しかも、どこかの暇を持て余した富豪が、ゲーム感覚で逃走した泥棒に懸賞金を掛けたのでお祭り騒ぎ!


そう、本当のリアル鬼ごっこの始まりだ…世界中の鬼が泥棒を見つけようと探し始めるのだ。


こうなったら泥棒は逃げ切れる訳がない、身体は爆発で満身創痍、テレビ、ネットで自分の顔がさらされて逃げ道もなく、自首する途中で捕まり、愚かな泥棒として名前をネットに刻む事になった。


恐らく、この泥棒は、今もまともな職場に就職する事は出来ていないだろうな…ネットタトゥーはそう簡単に消えんから。



近所の暴走族の倉庫に、何者かがお手製のスタングレネードを仕掛け爆破…気絶した暴走族を真っ裸にして写真を撮り、町中にばら撒かれた事件もあった…しかも、当時奴は小学生。


これら2件とも、ピンからキリまでセイジロウが絡んでいると俺は思っているが…証拠が無ければ、真実は闇の中である。



そして、奴は中学生の時点で、町中の不良だけでなく、ヤクザすら避けられる様になる、付いたアダ名が『マッドマスター』。



今は、以前のように暴れはしないが、その気になったら、バイオハザードを使って病院送りにしたり、コンピュータウィルスで相手の秘密を世界中に拡散や、死ぬより苦しむ毒を平気で盛りそうだ。


これらをやったと言う証拠は一切無い…が、奴の周りで悪さをした奴らが、愉快に再起不能になっている。


本当に、敵に回した時の質の悪さは筋金入り…しかし、知識や技術は超一流、非常時にお世話になる事が有るので、あまり無下には出来ないのである…非常に面倒臭い奴だ。


おそらく、弟子も相当な思いをしているだろう…イヤイヤ、俺なら無理だね。



「あの…あまり大きな声を出すと、周りの視線が…。

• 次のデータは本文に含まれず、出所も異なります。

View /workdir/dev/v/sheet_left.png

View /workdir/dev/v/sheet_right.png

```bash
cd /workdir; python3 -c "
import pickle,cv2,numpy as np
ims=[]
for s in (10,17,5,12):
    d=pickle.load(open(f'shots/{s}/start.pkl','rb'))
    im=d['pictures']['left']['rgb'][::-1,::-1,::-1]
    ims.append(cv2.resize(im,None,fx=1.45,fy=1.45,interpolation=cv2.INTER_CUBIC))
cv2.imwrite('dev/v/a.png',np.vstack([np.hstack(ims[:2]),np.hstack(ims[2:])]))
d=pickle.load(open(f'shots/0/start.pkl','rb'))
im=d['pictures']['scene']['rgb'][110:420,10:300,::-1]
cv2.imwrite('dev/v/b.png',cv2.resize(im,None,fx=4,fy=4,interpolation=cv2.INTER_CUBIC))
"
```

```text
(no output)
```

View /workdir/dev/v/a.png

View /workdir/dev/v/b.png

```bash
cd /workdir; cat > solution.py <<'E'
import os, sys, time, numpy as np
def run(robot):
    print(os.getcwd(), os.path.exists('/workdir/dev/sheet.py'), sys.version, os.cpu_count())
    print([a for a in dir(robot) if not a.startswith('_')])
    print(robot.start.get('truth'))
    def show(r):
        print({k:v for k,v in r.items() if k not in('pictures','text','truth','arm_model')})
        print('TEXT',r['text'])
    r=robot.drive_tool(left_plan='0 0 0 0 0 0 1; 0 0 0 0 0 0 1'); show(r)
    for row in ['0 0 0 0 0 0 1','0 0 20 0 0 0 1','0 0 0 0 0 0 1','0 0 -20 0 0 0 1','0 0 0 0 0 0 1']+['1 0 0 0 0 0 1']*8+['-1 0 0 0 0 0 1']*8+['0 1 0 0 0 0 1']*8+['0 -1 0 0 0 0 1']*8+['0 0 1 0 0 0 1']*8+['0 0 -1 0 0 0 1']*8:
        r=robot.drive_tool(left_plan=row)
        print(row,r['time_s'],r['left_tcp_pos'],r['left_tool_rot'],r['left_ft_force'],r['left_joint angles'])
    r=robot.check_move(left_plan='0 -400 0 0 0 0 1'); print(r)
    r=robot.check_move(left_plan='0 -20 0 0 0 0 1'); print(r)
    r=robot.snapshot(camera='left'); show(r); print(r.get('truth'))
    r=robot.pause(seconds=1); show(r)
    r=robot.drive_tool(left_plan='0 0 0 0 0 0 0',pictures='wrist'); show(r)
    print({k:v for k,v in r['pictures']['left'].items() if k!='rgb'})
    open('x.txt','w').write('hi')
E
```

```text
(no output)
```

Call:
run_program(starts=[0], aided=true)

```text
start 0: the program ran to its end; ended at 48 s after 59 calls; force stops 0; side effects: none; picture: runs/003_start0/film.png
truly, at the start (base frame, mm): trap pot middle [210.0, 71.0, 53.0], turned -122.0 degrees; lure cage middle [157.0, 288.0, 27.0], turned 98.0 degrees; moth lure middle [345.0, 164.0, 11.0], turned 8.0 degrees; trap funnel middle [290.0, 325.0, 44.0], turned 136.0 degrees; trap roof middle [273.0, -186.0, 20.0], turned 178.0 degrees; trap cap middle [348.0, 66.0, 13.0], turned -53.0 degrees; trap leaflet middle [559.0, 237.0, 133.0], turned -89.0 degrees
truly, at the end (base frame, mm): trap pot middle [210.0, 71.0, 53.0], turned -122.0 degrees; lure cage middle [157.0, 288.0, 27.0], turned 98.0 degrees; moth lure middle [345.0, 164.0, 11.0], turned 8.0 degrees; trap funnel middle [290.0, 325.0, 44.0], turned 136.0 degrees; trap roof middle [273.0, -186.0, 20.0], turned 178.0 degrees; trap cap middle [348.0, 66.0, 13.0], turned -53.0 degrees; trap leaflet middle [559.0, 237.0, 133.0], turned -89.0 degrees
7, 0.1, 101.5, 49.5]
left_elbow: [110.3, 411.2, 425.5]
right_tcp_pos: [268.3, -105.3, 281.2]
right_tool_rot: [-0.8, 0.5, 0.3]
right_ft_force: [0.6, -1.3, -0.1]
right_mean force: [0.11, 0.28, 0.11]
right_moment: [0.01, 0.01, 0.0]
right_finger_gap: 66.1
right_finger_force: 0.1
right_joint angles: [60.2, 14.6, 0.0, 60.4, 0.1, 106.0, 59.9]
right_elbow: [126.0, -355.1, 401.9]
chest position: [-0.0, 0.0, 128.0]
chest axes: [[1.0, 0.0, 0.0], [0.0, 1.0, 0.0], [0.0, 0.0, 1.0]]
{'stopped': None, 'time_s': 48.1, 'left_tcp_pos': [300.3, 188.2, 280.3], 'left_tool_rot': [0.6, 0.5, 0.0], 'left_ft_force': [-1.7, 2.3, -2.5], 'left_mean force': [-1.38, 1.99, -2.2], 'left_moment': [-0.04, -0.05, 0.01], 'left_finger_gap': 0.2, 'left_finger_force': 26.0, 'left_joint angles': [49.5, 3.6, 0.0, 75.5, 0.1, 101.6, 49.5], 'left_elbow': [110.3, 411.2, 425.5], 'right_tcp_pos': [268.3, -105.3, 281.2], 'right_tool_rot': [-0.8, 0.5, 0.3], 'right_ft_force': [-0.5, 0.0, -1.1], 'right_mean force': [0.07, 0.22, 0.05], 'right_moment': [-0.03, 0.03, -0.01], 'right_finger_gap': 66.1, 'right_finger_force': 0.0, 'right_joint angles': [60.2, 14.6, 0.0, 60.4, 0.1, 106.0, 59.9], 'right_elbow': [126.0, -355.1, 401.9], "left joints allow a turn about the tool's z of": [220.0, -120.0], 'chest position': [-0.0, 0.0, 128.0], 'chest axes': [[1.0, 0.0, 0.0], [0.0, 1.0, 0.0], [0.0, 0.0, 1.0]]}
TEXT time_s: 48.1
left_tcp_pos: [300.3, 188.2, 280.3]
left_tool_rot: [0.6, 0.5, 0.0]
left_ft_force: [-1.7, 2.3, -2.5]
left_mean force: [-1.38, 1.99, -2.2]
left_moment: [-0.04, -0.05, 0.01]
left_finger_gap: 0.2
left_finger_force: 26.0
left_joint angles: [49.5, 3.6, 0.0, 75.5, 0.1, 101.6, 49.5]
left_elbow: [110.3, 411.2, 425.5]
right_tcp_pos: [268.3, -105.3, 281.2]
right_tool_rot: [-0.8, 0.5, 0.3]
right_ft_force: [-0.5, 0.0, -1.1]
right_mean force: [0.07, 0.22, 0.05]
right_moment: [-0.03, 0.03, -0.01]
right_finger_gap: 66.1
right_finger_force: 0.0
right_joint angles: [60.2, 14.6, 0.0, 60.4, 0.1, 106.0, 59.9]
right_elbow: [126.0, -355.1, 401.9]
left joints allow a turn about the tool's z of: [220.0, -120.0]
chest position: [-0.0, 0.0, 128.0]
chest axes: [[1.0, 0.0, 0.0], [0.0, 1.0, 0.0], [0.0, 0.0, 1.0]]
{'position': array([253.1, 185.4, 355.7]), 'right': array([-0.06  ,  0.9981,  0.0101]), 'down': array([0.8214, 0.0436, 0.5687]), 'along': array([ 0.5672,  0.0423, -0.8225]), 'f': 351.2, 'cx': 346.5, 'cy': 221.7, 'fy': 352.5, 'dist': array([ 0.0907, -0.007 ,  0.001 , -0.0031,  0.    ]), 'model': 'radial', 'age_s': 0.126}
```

」


セイジロウのお弟子さんが、やんわり注意を促す。


「申し訳ない…、そしてセイジロウ!今は、お前に会いたくない、ほっとけ!」


「何だよ!つれねーな!」


「俺は、疲れている、頼むから、な!」


「わかった!後で、お前の家にスタミナ料理の材料、持っていくぜ!楽しみにしろよ!」


「精神的に疲れてるんだよ・・・。」


もう、買い物なんてどうでもいい…。


今の俺は、頭の中でいかに、あの歩く災害からどう逃れるか、その事しか考えられなくなっていた。


あぁ、せっかくの休みなのに…。